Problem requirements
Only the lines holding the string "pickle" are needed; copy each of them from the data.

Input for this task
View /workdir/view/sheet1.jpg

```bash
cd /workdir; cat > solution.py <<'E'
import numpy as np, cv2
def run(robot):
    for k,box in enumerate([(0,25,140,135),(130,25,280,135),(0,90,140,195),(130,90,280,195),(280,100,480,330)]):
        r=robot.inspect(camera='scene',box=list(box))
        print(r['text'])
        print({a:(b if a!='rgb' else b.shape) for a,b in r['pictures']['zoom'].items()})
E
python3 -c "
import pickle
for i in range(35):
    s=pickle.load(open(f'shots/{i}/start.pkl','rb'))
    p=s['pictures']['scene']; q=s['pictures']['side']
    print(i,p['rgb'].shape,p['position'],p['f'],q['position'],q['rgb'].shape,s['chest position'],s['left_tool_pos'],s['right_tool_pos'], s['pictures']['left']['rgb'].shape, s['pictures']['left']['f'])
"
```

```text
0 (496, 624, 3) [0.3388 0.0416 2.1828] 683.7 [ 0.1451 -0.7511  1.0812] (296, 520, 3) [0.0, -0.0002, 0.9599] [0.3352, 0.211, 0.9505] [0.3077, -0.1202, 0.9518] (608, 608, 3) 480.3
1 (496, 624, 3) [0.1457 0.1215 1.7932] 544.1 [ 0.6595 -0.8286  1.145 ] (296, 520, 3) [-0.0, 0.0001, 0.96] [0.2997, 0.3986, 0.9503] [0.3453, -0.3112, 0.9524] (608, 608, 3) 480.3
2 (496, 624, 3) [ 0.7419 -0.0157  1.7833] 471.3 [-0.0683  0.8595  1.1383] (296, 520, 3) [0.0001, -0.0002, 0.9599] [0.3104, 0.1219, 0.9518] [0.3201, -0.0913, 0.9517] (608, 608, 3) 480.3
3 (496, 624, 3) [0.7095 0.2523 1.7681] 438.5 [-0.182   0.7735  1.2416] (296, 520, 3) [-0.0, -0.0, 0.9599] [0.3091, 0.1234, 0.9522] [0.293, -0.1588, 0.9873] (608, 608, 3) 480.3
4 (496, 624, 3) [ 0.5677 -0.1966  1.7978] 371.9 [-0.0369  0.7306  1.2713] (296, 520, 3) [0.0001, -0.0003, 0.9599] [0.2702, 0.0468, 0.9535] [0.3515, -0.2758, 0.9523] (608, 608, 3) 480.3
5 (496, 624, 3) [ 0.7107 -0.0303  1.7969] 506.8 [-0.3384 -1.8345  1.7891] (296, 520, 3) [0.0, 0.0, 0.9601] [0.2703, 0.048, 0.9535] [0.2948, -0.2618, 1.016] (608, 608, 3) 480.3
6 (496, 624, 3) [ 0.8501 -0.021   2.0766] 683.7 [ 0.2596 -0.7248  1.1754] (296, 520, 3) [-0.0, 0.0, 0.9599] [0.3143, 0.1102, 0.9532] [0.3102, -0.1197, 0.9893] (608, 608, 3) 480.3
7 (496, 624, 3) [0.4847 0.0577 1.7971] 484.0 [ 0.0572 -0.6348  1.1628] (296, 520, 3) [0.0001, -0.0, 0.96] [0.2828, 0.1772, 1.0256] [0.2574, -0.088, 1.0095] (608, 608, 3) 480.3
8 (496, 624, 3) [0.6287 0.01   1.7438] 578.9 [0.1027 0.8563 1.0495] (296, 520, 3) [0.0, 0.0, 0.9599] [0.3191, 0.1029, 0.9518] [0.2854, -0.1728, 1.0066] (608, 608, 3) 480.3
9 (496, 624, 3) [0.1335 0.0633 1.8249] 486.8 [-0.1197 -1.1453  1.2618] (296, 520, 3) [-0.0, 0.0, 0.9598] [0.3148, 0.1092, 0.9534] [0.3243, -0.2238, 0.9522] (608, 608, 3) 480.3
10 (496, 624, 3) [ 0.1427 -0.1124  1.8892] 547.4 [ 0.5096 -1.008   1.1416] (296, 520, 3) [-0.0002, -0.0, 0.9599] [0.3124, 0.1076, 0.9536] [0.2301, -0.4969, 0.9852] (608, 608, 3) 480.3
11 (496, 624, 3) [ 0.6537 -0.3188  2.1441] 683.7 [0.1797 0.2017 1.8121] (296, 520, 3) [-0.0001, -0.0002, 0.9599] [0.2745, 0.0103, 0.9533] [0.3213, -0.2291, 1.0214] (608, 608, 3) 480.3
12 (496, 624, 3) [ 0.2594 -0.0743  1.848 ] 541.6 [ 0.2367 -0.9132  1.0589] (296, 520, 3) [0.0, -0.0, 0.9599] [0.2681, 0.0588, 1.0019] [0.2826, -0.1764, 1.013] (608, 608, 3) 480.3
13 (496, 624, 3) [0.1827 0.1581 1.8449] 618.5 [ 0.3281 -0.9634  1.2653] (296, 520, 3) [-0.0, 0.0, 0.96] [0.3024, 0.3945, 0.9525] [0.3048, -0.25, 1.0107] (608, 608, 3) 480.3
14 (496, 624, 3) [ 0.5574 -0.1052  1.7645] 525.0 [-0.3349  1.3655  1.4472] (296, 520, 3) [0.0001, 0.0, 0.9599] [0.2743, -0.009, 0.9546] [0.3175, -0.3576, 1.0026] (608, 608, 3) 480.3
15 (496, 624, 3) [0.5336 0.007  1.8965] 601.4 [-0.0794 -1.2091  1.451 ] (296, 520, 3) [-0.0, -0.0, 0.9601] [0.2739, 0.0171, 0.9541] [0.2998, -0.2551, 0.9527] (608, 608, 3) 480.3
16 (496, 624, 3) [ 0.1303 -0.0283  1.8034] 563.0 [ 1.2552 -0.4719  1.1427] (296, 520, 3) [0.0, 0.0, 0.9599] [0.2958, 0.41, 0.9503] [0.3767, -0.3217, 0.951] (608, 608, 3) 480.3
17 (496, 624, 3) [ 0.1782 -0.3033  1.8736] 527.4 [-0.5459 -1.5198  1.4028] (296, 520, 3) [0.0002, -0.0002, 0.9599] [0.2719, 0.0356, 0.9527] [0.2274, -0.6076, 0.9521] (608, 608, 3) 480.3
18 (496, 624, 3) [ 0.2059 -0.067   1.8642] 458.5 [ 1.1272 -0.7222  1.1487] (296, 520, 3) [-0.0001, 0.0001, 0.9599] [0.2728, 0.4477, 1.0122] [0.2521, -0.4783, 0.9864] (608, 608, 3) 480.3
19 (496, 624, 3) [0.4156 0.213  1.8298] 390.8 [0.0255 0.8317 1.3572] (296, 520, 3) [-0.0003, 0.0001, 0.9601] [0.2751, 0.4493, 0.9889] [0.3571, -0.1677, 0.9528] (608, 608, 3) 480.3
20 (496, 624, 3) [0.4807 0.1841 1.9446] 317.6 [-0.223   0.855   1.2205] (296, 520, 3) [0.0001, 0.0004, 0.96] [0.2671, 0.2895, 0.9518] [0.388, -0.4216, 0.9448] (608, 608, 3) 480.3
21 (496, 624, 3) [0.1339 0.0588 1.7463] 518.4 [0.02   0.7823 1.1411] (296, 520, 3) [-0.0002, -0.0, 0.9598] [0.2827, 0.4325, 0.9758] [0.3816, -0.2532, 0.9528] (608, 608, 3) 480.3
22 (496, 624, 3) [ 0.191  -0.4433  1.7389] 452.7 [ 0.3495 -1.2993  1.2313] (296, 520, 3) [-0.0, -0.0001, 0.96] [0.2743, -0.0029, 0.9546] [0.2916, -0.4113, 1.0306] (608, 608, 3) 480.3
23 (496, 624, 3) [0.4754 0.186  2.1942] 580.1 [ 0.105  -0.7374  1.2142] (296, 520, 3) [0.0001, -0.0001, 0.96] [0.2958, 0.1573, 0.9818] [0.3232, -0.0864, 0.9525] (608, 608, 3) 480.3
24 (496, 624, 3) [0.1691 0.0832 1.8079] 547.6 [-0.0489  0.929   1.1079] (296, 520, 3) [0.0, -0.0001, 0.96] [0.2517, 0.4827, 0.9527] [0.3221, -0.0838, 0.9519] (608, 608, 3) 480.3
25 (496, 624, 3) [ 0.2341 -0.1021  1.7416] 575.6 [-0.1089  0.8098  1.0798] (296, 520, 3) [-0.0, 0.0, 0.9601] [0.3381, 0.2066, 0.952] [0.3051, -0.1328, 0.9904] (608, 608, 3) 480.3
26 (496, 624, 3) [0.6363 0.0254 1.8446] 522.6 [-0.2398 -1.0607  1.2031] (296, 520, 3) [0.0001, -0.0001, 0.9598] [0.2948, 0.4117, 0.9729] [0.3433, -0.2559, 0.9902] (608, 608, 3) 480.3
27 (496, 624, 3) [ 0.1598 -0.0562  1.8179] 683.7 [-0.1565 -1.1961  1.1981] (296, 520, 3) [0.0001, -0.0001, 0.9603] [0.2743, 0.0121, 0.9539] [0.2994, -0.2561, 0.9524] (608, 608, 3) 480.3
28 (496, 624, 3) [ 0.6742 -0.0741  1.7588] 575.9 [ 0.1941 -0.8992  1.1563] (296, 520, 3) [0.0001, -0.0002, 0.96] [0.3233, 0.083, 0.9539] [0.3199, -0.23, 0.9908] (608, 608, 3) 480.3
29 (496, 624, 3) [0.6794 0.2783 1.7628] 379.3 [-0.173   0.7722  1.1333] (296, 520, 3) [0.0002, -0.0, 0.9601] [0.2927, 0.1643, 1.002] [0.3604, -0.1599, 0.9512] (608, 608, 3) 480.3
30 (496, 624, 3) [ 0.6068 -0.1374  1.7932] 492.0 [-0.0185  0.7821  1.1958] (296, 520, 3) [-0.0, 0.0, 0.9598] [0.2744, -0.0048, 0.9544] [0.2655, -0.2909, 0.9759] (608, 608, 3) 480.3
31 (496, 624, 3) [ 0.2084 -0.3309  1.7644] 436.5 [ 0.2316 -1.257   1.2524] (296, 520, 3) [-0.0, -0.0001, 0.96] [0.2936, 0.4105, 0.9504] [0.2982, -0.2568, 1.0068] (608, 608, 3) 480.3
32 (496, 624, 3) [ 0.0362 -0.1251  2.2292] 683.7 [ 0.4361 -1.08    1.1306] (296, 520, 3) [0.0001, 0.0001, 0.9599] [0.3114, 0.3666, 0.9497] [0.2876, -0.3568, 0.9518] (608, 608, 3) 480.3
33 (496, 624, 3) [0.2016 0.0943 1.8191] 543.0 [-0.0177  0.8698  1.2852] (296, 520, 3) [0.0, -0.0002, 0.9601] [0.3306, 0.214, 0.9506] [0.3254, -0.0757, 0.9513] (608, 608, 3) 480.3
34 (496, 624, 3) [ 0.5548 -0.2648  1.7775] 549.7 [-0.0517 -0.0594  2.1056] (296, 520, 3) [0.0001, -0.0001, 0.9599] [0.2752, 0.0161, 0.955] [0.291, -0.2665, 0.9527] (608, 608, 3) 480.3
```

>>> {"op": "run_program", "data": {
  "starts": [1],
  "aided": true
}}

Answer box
import pickle
    s=pickle.load(open(f'shots/{i}/start.pkl','rb'))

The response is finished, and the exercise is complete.